To Inline or Not to Inline? Enhanced Inlining Decisions
Peng Zhao and Jose Nelson Amaral
To appear at
16th Workshop on Languages and Compilers for Parallel Computing (LCPC03), College Station, TX, 2-4 October 2003
Full Text, Printable Abstract.
Abstract
The decision to inline a procedure in the Open Research Compiler (ORC)

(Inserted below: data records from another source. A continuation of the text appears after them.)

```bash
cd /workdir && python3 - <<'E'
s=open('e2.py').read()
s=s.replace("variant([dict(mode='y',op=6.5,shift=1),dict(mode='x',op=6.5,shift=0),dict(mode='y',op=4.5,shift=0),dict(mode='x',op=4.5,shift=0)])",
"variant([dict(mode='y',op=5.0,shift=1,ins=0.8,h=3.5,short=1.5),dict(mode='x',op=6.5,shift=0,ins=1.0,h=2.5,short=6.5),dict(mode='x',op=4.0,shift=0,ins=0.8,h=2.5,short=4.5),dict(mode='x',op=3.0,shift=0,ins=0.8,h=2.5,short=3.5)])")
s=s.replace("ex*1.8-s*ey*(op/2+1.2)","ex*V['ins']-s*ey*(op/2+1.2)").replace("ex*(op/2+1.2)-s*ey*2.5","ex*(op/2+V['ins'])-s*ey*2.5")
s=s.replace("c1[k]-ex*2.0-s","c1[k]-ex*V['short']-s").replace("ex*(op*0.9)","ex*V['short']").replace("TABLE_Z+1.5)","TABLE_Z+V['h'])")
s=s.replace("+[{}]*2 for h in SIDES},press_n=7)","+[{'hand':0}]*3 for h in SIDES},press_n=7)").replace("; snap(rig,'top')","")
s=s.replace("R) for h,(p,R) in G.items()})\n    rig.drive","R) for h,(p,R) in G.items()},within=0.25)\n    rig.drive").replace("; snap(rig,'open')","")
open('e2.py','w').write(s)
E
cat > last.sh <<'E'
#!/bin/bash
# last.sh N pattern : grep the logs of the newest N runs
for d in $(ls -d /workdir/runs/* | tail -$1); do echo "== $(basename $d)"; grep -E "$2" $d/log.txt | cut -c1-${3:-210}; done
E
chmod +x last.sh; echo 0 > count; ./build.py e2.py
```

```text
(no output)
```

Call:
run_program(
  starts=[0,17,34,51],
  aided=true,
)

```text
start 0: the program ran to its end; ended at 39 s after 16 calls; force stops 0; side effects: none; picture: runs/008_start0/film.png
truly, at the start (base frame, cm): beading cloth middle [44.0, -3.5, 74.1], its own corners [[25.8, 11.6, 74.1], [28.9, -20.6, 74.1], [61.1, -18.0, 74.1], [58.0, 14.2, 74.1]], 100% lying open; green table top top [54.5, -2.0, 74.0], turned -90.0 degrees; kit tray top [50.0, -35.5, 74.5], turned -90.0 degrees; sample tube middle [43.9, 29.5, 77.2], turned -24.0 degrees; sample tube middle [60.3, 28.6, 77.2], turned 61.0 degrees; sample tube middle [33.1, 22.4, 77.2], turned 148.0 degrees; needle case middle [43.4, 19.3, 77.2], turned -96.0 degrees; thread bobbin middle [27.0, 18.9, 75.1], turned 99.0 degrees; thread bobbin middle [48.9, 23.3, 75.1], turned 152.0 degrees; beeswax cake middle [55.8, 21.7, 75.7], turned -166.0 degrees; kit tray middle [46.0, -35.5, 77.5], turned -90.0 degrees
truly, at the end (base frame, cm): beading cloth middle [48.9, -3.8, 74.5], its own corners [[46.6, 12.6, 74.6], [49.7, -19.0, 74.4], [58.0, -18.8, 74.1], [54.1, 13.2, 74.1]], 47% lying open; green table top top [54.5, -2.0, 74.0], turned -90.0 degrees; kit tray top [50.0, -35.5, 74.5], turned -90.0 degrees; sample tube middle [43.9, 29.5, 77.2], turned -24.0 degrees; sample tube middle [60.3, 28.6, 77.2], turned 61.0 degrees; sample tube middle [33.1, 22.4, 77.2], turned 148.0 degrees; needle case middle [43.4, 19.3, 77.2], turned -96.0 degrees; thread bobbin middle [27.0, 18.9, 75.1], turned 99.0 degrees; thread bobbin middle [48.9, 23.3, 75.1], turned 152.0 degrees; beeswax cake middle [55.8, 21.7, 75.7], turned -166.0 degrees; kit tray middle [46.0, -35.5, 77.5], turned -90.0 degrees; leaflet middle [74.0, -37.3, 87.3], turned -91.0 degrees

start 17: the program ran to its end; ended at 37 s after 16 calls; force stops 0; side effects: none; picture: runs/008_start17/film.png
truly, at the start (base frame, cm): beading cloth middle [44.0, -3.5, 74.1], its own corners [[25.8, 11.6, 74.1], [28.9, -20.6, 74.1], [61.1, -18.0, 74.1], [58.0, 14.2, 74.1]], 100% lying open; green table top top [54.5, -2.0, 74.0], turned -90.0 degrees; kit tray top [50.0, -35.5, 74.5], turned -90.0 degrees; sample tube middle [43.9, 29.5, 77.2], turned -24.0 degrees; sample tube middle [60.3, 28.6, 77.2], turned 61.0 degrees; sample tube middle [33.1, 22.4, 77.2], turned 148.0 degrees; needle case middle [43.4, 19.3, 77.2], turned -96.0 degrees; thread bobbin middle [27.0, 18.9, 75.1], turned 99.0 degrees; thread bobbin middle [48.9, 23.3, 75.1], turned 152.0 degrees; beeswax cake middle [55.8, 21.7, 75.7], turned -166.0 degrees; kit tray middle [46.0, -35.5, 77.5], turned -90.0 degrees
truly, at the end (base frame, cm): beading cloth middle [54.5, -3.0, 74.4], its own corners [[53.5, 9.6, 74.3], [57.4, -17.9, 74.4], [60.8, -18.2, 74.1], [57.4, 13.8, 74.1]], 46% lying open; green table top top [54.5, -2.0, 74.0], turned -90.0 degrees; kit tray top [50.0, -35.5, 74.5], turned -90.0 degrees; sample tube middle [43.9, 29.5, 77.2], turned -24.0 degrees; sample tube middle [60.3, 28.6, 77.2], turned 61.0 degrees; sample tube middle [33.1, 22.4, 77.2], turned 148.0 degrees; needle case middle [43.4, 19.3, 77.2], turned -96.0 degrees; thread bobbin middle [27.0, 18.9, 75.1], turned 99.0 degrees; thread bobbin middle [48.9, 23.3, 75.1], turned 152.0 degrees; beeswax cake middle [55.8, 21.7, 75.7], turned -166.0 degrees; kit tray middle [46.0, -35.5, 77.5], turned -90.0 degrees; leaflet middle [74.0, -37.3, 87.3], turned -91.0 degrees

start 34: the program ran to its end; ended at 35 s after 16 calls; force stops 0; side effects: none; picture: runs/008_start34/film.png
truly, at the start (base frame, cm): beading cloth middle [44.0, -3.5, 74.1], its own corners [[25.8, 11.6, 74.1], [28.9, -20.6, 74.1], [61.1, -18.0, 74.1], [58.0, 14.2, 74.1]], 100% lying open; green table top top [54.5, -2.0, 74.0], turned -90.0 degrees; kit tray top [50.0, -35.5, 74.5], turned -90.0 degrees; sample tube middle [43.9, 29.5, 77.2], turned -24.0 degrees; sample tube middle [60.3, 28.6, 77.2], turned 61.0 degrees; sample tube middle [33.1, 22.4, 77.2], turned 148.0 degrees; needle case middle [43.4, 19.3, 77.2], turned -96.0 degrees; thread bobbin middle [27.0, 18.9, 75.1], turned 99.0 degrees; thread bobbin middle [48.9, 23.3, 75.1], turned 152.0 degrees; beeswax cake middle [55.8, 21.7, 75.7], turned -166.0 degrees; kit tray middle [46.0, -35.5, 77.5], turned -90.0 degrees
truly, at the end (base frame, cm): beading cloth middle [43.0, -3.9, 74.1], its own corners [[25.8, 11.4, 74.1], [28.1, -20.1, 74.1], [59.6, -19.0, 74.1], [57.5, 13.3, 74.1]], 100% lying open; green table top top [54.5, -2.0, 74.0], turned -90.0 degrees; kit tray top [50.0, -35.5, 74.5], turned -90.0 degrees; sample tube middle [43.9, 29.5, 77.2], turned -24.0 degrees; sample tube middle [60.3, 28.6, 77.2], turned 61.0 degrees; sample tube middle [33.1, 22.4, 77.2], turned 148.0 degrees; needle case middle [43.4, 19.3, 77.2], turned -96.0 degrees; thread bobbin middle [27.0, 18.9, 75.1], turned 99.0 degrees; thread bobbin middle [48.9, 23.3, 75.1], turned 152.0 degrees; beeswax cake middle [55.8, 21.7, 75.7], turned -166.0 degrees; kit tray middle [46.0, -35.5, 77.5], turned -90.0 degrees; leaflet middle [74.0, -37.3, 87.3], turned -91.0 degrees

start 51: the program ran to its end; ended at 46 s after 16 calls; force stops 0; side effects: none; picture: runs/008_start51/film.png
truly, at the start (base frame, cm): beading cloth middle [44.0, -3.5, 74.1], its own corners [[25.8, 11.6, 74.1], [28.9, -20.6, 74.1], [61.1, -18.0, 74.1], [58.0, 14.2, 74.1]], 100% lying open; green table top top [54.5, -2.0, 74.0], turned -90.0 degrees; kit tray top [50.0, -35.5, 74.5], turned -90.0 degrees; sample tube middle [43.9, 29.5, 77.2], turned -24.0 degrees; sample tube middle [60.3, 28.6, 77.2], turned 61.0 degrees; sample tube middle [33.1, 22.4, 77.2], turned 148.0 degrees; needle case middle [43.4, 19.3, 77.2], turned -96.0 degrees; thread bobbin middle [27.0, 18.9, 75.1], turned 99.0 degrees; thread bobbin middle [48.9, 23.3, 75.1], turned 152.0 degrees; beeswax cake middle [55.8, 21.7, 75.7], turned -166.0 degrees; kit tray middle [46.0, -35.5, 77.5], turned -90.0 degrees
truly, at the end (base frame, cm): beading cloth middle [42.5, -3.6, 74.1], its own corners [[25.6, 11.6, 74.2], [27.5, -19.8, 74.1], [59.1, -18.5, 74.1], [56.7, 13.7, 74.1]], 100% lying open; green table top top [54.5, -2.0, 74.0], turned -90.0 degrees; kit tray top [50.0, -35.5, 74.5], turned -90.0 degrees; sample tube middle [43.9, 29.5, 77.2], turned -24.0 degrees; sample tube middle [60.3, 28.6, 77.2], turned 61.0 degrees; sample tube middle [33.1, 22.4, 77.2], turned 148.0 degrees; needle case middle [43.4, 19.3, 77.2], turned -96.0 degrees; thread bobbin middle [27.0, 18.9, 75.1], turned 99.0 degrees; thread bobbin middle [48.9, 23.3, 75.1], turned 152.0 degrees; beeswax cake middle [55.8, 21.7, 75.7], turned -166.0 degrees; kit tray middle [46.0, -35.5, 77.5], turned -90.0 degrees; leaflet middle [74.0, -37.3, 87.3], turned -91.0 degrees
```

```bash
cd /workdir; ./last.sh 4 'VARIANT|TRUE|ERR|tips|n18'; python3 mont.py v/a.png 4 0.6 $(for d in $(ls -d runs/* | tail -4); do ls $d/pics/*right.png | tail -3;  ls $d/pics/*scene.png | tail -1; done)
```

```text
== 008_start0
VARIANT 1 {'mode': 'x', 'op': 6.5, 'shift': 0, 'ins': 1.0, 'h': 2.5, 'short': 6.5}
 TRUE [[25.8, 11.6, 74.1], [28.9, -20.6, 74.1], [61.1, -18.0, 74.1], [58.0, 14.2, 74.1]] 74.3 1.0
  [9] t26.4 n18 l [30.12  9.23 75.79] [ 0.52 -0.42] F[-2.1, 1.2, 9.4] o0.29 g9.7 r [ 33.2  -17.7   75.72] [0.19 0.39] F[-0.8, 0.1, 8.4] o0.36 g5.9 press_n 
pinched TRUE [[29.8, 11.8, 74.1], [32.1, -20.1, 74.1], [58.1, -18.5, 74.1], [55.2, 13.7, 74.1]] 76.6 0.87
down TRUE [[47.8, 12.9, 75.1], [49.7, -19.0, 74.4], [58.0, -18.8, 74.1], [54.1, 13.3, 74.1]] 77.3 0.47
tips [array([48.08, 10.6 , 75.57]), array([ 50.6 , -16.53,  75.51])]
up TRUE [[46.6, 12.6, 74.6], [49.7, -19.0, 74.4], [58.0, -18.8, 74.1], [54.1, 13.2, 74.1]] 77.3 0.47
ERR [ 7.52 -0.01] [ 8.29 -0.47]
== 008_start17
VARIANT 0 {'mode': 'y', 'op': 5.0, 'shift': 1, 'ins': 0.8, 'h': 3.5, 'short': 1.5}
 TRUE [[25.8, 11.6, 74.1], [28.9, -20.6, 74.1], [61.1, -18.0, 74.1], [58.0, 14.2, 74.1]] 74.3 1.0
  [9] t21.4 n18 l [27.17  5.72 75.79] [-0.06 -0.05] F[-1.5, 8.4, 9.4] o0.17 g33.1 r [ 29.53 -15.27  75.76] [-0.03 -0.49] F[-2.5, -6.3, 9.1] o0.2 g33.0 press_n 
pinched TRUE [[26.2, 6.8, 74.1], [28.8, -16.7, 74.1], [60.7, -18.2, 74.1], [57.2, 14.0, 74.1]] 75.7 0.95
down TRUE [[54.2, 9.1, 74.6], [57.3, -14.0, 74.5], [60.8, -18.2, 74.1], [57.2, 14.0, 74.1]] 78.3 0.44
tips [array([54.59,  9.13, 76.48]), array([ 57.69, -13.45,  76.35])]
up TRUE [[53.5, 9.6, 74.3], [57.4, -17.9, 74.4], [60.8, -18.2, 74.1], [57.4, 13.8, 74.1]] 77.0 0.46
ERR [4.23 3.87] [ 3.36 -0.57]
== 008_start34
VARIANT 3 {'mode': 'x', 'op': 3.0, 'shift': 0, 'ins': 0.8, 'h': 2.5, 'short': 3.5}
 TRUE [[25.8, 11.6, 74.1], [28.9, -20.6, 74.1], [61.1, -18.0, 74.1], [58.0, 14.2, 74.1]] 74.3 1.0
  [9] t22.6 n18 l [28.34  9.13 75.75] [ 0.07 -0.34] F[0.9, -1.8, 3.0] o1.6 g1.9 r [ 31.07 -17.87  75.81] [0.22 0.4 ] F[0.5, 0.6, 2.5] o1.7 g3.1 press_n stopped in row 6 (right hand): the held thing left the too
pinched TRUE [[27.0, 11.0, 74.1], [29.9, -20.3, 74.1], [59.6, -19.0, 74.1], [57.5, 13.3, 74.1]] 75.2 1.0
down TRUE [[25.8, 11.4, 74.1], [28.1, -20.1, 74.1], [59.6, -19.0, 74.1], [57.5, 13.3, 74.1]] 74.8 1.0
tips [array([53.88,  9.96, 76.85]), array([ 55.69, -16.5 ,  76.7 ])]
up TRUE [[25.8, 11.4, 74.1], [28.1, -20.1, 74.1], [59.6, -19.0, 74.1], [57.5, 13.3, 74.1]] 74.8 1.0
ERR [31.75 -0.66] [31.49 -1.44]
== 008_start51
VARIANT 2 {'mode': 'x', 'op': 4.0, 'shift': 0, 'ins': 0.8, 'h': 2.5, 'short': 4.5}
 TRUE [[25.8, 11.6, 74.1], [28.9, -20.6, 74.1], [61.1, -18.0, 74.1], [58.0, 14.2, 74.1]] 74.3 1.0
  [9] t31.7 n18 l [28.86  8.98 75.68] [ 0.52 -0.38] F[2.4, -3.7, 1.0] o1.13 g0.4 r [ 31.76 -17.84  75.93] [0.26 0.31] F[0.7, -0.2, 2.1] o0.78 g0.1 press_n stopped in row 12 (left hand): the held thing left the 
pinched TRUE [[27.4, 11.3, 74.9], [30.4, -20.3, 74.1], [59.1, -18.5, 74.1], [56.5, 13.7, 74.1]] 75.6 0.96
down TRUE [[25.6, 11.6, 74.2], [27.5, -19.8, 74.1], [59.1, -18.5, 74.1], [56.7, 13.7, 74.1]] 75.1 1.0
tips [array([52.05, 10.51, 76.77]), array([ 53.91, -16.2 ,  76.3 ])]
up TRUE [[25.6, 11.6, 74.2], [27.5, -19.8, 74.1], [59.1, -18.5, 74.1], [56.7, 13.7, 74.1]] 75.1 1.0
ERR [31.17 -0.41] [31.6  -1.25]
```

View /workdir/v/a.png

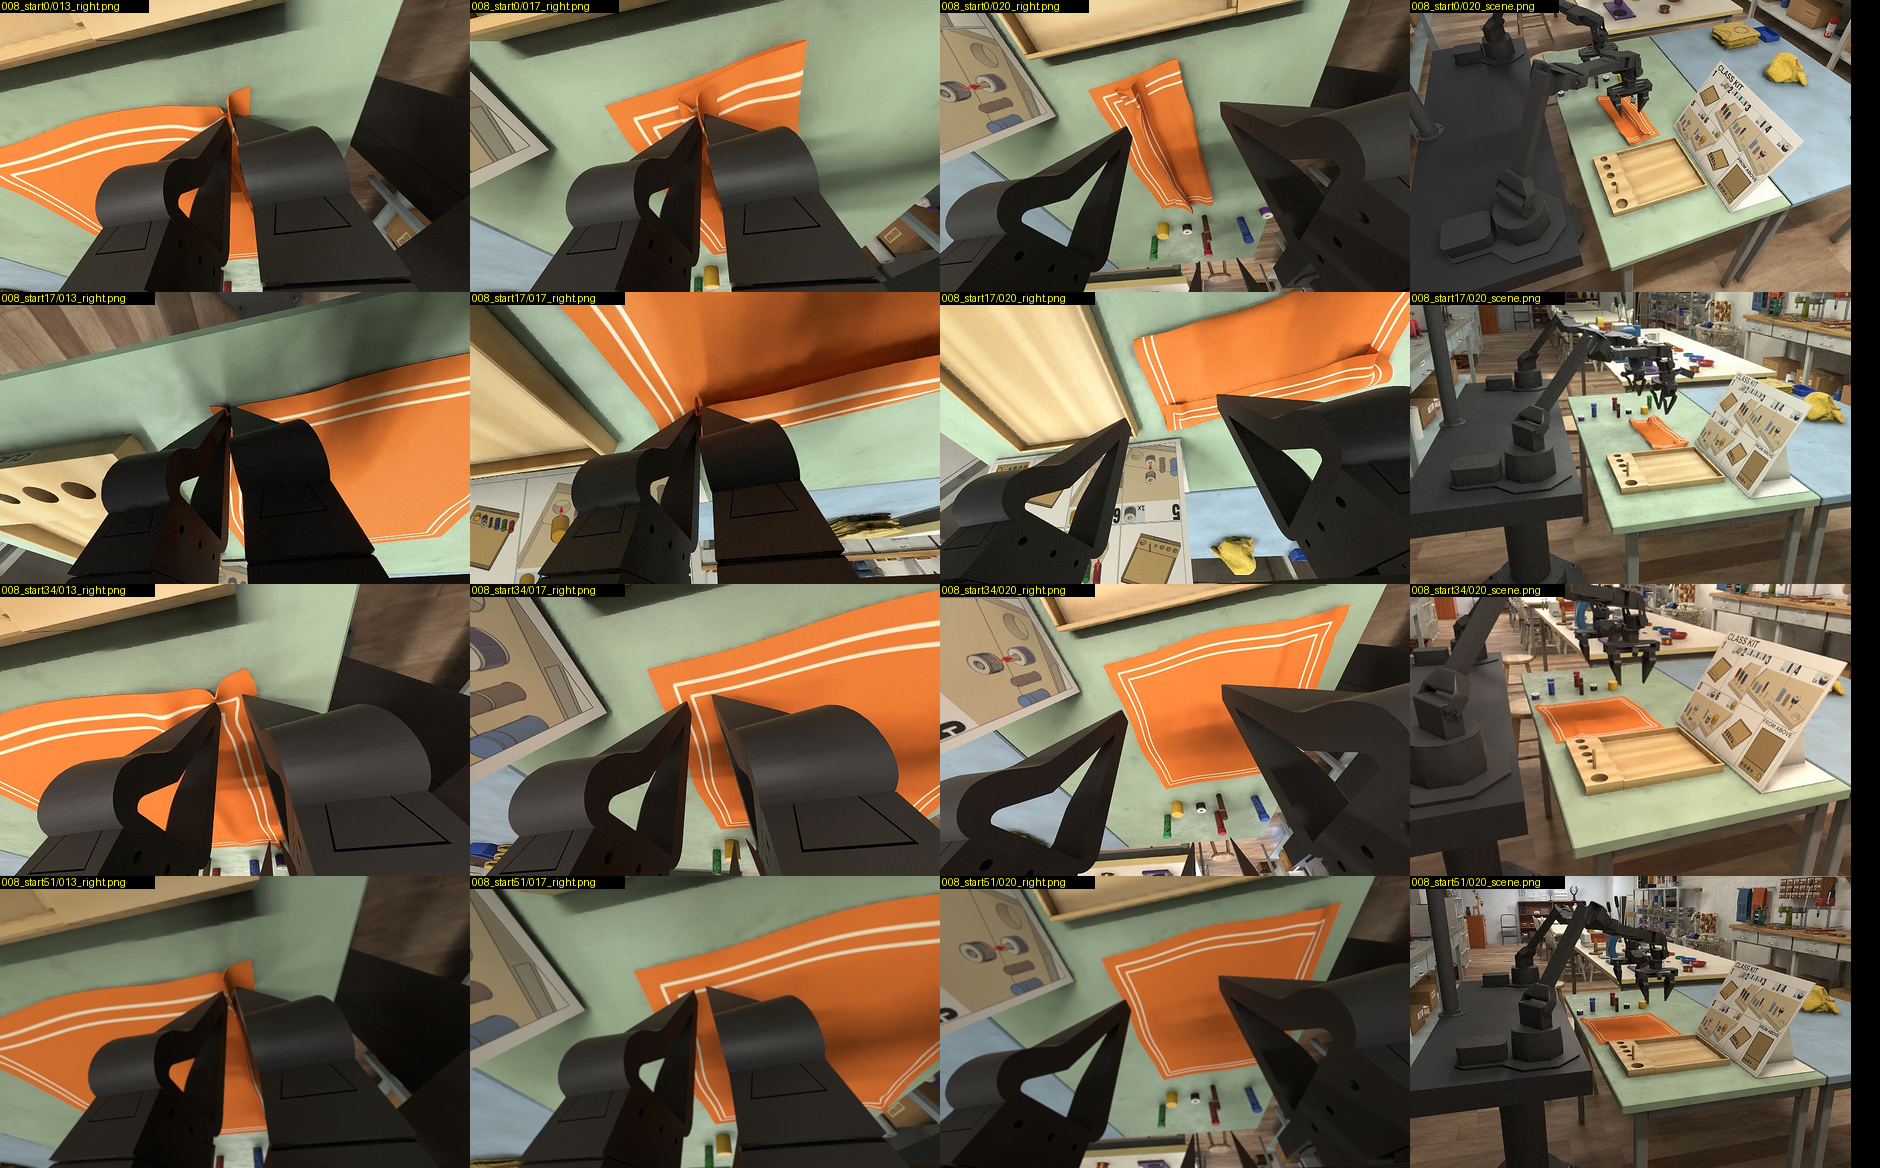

was based on a temperature heuristics that takes into
consideration the time spent in a procedure and the size of the
procedure. In this paper we describe the trade-off that has to be
worked out to make the correct inlining decisions. We introduce two
new heuristics to enhance the ORC inlining heuristics:
adaptation and cycle_density. With adaptation we are allowed to
vary the temperature threshold and prevent penalizing small
benchmarks. With cycle_density we prevent the inlining of procedures
that have a high temperature in spite of being called infrequently. We
implemented our improved heuristics in the ORC and tested them for the
Intel Itanium Processor Family Platform using the SPEC INT2000
benchmark suite. While adaptation improves the speedup obtained with
inlining across the SPEC2000 suite, cycle_density reduces
significantly both the code growth and compilation time increase
caused by inlining. We then characterize the SPEC INT2000 benchmarks
according to the inlining potential of their function calls. Our
enhancement is released in the ORC 2.0.